= Balboa Capital Corporation =

Financing company based in Costa Mesa, California

Balboa Capital Corporation is a privately held independent financing company based in Costa Mesa, California.

==Background==

Balboa Capital was launched as an equipment leasing company in 1988 by Patrick Byrne and Shawn Giffin, who were 22 years of age at the time and had graduated from University of Arizona one year prior. It was named after its first office on Orange County’s Balboa Island. Started with a $4,000 investment, Balboa Capital has grown into one of the largest privately held finance companies in the U.S., with a loan volume of about $250 million annually as of 2014.

Most of the firm’s business involves leasing arrangements and loans. They specialize in small business equipment loans. Most of the company's lending products are capped at $250,000, with loan terms ranging between three months and two years. Loans are unsecured. The company is a lender for the nationwide franchise expansions of Domino's Pizza and McAlister's Deli.

In 2014, the company opened a fourth office in Jacksonville, Florida, to expand its East Coast business. Balboa also has offices in Scottsdale, Arizona, San Ramon, California, and Spokane, Washington in addition to its Costa Mesa office.

A July 2015 article stated that the company added 155 new employees over the last year, and its business increased 77% in the prior quarter.

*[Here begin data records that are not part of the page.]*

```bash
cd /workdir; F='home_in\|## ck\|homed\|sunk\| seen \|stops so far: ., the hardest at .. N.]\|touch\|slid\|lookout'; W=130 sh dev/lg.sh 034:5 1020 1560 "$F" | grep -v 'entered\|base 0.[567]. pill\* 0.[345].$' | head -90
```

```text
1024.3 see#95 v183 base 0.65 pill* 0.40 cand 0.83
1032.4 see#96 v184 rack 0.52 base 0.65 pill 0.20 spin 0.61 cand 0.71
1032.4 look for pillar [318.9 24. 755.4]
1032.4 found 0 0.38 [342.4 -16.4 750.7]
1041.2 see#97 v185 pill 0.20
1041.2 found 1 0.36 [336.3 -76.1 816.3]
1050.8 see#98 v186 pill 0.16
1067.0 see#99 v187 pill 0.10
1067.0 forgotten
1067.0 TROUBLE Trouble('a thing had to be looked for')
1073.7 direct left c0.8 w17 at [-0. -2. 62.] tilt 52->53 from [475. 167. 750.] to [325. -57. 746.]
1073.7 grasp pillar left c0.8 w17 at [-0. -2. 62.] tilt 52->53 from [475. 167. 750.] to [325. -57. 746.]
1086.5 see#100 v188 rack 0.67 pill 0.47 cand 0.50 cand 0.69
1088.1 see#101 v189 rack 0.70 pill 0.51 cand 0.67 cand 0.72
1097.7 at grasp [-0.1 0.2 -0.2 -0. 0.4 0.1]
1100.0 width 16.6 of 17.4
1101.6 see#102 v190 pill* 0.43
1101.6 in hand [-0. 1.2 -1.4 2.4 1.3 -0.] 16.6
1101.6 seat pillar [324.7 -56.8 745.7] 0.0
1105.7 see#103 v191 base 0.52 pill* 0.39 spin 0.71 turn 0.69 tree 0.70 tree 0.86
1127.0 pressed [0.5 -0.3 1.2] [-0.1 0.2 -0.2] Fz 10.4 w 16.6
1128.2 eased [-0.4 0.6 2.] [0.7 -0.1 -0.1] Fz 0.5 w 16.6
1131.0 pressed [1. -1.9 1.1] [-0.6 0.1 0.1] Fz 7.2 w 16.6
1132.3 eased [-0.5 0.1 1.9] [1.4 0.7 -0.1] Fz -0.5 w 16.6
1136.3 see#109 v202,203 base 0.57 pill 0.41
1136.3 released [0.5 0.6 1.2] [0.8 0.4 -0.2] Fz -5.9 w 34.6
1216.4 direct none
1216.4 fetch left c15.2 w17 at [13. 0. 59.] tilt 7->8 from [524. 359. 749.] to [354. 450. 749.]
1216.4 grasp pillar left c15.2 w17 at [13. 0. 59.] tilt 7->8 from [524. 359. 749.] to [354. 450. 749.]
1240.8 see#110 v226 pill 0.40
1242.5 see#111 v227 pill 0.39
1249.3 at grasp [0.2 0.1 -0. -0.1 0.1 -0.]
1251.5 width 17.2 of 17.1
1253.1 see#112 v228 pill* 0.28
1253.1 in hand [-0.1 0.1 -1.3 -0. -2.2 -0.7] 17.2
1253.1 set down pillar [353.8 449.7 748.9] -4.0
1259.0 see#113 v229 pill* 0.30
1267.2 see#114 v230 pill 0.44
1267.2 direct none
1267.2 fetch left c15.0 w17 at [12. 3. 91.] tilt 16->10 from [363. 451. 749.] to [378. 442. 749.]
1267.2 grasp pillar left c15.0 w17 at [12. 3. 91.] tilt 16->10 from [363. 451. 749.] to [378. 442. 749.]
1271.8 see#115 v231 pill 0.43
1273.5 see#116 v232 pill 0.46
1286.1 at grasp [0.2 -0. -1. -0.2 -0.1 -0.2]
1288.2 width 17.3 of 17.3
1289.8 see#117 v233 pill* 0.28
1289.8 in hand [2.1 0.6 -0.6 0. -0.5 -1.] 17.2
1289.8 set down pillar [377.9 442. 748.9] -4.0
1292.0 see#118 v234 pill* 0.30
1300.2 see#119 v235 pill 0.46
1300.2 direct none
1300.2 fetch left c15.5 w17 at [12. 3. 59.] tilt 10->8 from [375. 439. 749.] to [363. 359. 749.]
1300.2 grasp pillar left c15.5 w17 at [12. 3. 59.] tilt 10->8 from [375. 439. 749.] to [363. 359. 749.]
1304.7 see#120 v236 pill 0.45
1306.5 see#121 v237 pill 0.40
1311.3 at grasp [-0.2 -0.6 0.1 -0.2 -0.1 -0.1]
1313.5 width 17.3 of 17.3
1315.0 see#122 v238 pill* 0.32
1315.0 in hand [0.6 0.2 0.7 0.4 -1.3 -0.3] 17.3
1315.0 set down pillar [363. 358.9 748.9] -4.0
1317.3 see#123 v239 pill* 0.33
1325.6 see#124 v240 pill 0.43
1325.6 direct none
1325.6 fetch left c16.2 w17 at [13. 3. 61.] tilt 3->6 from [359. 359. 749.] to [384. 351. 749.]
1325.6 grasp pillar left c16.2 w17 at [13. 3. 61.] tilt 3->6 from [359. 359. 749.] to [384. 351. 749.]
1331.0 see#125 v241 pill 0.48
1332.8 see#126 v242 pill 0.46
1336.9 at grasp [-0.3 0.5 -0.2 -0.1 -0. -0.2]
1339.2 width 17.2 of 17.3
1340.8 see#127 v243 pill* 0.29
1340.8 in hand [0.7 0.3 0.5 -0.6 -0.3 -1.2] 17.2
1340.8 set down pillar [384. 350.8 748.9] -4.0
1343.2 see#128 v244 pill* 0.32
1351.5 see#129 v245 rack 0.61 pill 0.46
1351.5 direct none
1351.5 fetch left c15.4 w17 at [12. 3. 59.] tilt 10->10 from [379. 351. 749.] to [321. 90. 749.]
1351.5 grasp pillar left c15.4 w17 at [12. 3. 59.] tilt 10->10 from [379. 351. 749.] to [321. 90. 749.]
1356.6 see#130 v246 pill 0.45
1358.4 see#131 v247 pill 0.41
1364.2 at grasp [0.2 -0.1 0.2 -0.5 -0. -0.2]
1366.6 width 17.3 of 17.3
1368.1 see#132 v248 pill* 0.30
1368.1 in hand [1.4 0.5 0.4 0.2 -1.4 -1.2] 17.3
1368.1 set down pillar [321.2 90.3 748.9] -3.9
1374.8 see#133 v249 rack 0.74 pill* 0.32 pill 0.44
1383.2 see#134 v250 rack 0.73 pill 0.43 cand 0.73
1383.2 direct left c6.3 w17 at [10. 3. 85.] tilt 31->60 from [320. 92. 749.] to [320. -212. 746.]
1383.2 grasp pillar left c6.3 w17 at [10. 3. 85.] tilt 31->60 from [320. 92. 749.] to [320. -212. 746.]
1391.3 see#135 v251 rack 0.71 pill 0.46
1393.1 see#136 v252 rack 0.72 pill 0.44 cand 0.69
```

In December 2021, Ameris Bank, a subsidiary of Ameris Bancorp, acquired Balboa Capital Corporation.

==Recognition==

After a sales growth of 2,652% between 1988 and 1992, Balboa Capital ranked #67 on Inc. Magazine's 1993 list of the 500 fastest growing private businesses in the country, and in 1997, the company was listed as #108 by Inc. Also in 1997, Byrne was one of ten Orange County executives who received entrepreneurship awards from the Ernst and Young accounting firm. In 2018, Business.com chose Balboa Capital as their best alternative lender for small business.